Reading Rutger Bregman’s Humankind: A hopeful history for New Scientist, 10 June 2020
In 1651 English philosopher Thomas Hobbes startled the world with Leviathan, an account of the good and evil lurking in human nature. Hobbes argued that people, left to their own devices, were naturally viscious. (Writing in the aftermath of Europe’s cataclysmic Thirty Years War, the evidence was all around.) Ultimately, though, Hobbes’s vision was positive. Humans are also naturally gregarious. Gathering in groups, eventually we become more together than we were apart. We become villages, societies, whole civilisations.
Hobbes’ argument can be taken in two ways. We can glory in what we have built over the course of generations. Or we can live in terror of that future moment when the thin veneer of our civilisation cracks and lets all the devils out.
Even as I was writing this review, I came across the following story. In April, at the height of the surge in coronavirus cases, Americans purchased more guns than at any other point since the FBI began collecting data over 20 years ago. I would contend that these are not stupid people. They are, I suspect, people who have embraced a negatively Hobbesian view of the world, and are expecting the apocalypse.
Belief in innate human badness is self-fulfilling. (Bregman borrows from medical jargon and calls it a nocebo: a negative expectation that make one’s circumstances progressively worse.) And we do seem to try everything in our power to think the worst of ourselves. For instance, we give our schoolchildren William Golding’s 1954 novel Lord of the Flies to read (and fair enough — it’s a very good book) but nobody thinks to mention that the one time boys really were trapped on a desert island for over a year — on a rocky Polynesian atoll without fresh water, in 1965 — they survived, stayed fit and healthy, successfully set a lad’s broken leg, and formed friendships that have lasted a lifetime. Before Bregman came along you couldn’t even find this story on the internet.

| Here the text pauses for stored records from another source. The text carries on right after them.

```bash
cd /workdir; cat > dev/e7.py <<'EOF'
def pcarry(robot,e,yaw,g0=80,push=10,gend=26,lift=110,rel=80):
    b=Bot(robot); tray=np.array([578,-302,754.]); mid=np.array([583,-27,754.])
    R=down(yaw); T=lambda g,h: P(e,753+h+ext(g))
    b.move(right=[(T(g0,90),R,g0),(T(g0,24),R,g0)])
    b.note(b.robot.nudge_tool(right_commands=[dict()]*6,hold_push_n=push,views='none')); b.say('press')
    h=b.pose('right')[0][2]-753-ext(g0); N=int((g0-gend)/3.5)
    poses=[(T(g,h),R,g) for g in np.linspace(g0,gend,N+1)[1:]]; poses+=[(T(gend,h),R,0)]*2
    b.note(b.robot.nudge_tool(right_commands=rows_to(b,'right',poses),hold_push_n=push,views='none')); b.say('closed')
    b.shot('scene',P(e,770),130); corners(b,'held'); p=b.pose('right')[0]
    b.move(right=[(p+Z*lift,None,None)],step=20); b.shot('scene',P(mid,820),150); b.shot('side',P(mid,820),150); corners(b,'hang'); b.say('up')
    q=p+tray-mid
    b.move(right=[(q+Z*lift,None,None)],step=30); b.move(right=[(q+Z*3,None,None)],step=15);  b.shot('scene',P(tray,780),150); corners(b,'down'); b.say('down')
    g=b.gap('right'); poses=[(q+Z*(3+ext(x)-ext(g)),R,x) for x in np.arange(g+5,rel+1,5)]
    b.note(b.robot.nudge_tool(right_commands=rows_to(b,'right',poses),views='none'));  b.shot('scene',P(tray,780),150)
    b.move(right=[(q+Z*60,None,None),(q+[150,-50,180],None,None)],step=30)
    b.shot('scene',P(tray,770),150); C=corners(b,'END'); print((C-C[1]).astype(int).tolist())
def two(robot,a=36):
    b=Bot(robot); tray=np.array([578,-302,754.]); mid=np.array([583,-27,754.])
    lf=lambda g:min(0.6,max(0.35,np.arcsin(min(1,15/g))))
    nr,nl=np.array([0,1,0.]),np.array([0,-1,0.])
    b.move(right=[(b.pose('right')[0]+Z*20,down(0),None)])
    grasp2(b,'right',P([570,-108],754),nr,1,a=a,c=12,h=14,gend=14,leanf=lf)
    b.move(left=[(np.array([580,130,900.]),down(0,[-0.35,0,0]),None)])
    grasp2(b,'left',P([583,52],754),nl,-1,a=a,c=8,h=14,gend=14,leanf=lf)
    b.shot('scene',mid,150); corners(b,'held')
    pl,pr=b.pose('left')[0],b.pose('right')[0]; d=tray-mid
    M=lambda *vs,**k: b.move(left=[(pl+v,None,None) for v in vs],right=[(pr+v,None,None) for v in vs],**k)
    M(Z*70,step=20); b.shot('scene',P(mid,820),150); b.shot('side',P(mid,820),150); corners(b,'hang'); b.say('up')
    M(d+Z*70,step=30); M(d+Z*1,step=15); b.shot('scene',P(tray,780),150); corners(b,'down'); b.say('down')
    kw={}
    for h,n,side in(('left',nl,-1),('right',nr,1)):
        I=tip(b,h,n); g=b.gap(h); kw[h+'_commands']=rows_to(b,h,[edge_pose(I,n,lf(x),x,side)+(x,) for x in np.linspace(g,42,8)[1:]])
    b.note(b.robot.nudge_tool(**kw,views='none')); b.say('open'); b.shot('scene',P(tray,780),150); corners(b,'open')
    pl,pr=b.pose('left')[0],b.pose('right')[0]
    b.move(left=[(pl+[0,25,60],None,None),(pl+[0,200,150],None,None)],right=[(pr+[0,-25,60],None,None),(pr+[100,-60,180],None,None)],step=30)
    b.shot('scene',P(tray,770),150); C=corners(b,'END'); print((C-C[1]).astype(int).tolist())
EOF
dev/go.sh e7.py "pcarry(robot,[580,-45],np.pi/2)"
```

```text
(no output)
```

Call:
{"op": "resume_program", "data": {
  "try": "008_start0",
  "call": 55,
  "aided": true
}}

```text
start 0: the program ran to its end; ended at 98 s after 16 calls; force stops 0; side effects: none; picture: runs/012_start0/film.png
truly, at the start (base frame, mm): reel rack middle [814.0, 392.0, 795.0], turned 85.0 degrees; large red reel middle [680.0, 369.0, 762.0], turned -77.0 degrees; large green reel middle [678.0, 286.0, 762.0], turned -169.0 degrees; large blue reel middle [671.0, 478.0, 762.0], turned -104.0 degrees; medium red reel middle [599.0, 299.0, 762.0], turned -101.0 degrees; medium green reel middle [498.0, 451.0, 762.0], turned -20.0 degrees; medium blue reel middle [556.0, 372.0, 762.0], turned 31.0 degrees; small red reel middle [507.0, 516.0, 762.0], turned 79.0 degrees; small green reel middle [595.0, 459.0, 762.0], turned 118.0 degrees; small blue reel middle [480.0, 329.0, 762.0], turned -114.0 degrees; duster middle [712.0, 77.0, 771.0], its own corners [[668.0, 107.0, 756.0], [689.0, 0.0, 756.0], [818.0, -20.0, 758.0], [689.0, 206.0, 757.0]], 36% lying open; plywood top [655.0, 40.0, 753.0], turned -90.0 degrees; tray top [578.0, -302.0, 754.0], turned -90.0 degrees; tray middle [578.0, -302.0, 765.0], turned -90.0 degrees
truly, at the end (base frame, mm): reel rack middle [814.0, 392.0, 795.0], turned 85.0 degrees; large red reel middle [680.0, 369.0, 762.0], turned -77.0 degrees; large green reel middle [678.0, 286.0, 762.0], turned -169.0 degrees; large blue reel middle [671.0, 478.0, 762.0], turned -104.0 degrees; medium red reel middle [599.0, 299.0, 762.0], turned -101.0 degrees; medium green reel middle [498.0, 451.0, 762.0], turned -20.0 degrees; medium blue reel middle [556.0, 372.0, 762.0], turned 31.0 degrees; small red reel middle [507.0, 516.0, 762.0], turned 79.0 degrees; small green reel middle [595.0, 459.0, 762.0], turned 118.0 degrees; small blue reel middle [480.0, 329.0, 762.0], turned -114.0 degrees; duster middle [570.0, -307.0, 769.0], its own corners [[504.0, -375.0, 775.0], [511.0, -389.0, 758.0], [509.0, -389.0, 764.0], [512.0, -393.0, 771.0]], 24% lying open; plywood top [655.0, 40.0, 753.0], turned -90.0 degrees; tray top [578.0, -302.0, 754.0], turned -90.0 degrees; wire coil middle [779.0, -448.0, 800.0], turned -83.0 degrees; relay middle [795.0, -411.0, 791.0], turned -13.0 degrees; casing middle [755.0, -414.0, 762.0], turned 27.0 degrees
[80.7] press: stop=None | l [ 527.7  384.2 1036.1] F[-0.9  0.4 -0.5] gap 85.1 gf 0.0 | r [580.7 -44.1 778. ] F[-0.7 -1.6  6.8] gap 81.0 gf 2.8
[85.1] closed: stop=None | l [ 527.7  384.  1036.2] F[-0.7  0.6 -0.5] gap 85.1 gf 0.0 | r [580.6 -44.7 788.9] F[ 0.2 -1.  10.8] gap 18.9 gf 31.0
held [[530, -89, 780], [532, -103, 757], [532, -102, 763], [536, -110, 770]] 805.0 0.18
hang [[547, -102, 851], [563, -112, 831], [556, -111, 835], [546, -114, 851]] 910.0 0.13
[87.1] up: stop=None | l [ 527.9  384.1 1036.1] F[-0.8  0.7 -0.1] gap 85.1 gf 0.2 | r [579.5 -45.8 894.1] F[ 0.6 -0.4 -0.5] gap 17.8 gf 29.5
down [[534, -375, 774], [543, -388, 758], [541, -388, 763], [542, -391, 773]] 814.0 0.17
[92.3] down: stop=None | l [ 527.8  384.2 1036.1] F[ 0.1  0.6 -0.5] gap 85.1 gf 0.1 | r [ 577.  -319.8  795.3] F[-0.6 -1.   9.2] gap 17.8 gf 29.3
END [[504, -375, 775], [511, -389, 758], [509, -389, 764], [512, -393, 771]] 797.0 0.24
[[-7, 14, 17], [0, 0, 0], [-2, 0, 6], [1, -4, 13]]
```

From this anecdotal foundation, Bregman assembles his ferocious argument, demolishing one Hobbesian shibboleth after another. Once the settlers of Easter Island had chopped down all the trees on their island (the subject of historian Jared Diamond’s bestelling 2011 book Collapse), their civilisation did not fall apart. It thrived — until European voyagers arrived, bringing diseases and the slave trade. When Catherine Susan Genovese was murdered in New York City on 13 March 1964 (the notorious incident which added the expression “bystander effect” to the psychological lexicon), her neighbours did not watch from out of their windows and do nothing. They called the police. Her neighbour rushed out into the street and held her while she was dying.
Historians and reporters can’t be trusted; neither, alas, can scientists. Philip Zimbardo’s Stanford prison experiment, conducted in August 1971, was supposed to have spun out of control in less than two days, as students playing prison guards set about abusing and torturing fellow students cast in the role of prisoners. Almost everything that has been written about the experiment is not merely exaggerated, it’s wrong. When in 2001 the BBC restaged the experiment, the guards and the prisoners spent the whole time sitting around drinking tea together.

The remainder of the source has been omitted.